To avoid this issues, you should develop your page (in your local computer it's ok) using a webserver (like apache, nginx, ...), so, your url ajax calls starts with the protocol http or https, not "file". "File" is the path of your file but using SO path system, not a web server system.

In the other hand, browsers has "Same Origin Policy". This is a security feature but what are the "problems" in web development using ajax calls? Well, your ajax calls always be done to the same server, for example, if you have your web on domain "http://my-domain.com" then your ajax calls must be to the same domain "http://my-domain.com".

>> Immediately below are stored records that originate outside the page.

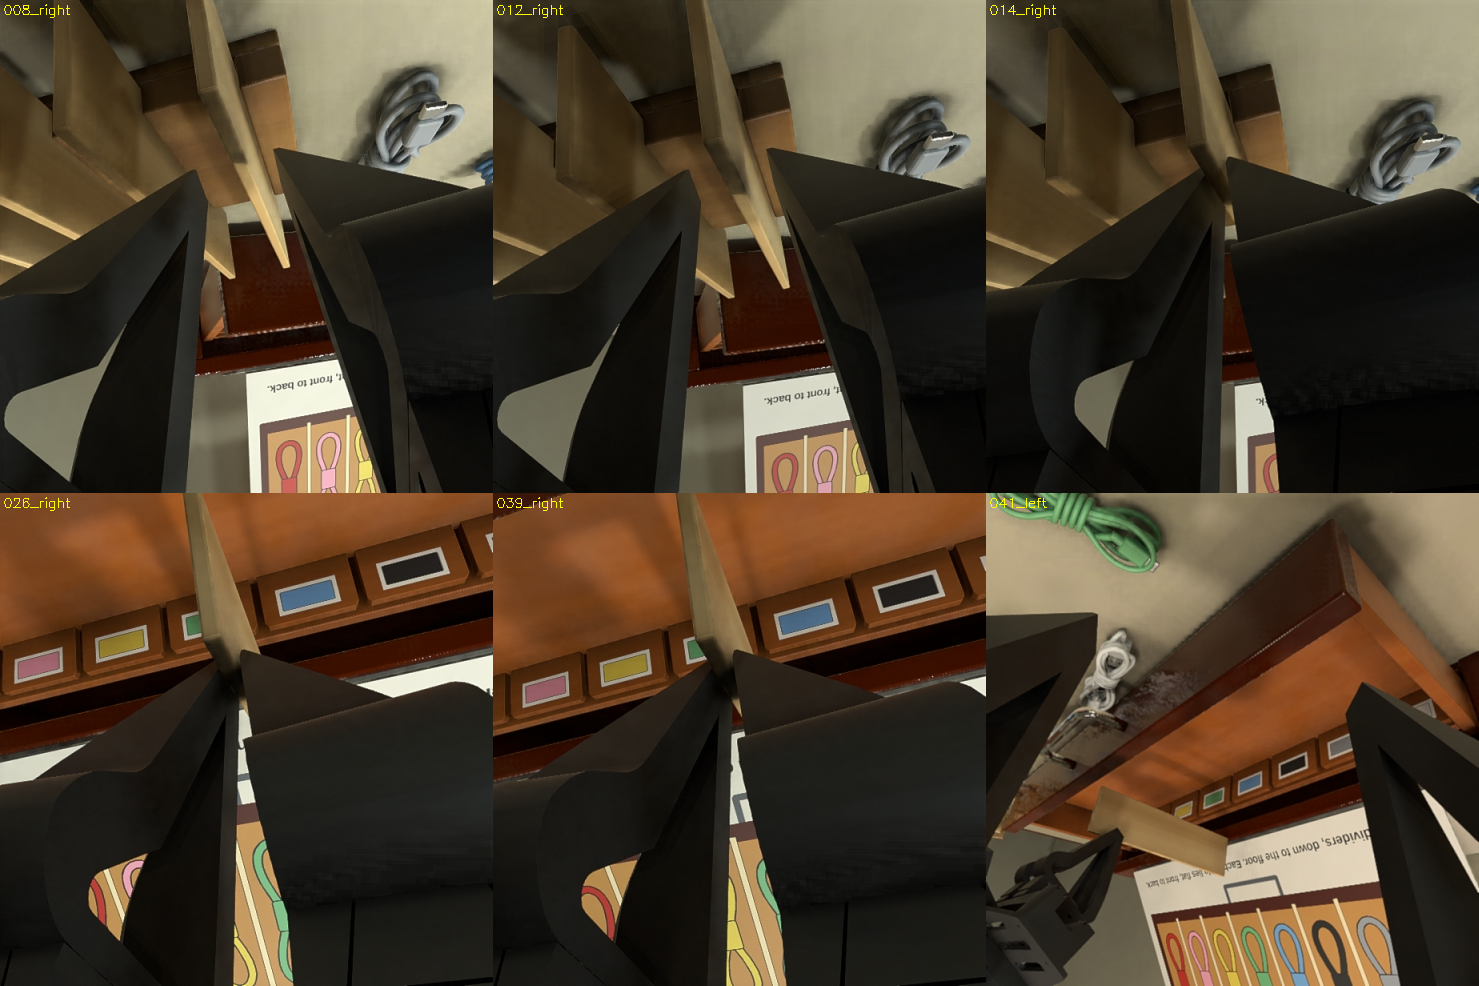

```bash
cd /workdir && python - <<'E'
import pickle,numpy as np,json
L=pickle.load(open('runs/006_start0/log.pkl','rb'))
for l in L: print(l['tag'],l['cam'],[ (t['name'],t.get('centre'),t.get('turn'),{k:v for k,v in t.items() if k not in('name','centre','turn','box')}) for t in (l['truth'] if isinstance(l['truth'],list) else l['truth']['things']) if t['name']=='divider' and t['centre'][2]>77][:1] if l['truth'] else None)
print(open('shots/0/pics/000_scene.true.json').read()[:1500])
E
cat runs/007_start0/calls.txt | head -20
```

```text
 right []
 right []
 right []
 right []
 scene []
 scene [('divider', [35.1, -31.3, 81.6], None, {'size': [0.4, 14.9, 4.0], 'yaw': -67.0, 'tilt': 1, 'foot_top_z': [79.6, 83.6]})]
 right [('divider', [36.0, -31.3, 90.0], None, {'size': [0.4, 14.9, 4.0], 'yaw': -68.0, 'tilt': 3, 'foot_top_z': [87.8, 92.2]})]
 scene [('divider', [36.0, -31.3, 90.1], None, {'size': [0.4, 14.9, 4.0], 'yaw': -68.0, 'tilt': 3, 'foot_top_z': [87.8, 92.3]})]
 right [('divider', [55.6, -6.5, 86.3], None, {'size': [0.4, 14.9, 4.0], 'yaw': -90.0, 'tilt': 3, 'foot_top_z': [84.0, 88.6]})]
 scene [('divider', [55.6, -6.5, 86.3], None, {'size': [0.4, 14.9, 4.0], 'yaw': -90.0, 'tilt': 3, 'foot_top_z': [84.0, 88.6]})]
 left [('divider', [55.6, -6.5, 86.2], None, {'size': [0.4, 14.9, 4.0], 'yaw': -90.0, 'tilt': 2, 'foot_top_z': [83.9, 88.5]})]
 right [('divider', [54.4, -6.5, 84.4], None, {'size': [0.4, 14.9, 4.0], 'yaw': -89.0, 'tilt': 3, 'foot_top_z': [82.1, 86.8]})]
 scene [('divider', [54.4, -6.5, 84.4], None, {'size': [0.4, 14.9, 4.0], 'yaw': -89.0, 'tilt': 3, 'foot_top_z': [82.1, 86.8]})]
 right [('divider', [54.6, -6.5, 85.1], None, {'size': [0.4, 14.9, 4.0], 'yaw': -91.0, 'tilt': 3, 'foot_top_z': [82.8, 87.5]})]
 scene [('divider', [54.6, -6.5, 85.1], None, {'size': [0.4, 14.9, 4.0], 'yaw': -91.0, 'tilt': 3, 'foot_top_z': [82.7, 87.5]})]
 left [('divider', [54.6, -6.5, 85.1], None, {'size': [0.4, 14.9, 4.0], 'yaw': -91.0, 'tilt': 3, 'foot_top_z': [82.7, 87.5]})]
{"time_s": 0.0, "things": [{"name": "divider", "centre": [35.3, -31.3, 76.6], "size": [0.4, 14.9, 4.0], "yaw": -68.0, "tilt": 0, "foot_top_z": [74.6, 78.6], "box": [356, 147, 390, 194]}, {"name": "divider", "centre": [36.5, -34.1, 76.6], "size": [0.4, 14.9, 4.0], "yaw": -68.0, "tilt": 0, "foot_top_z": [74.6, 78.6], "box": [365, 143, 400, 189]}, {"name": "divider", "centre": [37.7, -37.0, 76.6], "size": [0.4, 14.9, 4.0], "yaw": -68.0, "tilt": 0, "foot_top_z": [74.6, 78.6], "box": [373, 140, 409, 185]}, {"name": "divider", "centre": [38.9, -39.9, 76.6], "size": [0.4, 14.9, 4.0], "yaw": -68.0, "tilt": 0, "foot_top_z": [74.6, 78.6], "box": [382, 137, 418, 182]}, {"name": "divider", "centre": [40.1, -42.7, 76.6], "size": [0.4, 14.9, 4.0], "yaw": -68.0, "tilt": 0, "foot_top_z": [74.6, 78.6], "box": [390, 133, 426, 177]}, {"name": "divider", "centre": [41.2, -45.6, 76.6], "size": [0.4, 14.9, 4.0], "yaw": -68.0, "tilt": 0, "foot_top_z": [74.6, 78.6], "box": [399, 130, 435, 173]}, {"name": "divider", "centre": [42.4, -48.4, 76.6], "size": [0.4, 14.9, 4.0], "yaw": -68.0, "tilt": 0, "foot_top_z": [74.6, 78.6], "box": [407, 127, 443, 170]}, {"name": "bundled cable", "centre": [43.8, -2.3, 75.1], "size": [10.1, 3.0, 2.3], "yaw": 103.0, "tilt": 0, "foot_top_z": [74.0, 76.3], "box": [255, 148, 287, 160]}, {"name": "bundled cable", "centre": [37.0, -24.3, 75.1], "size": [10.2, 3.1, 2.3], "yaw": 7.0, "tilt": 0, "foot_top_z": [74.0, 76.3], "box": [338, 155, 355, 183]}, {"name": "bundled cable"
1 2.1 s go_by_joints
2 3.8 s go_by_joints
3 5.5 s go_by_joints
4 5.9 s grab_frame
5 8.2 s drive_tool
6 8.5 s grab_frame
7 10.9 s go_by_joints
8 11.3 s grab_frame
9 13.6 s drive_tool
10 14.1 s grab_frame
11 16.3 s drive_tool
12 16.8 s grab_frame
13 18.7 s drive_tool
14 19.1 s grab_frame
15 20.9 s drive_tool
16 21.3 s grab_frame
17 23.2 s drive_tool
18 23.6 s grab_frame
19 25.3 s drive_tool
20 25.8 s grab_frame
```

To "bypass" SOP in ajax calls, you have three solutions:

  • Create a proxy on your "my-domain.com" that use curl (in php for example) to retrieve the data and return it to your ajax call
  • Use JSON-P
  • Allow your domain in your webserver (.htaccess for example) setting a proper configuration to CORS: http://enable-cors.org/

BTW

I am going to answer: "Please can anyone explain what is so risky to call data via Ajax from an other domain". (Copy & paste from mozilla MDN https://developer.mozilla.org/en-US/docs/Web/Security/Same-origin_policy)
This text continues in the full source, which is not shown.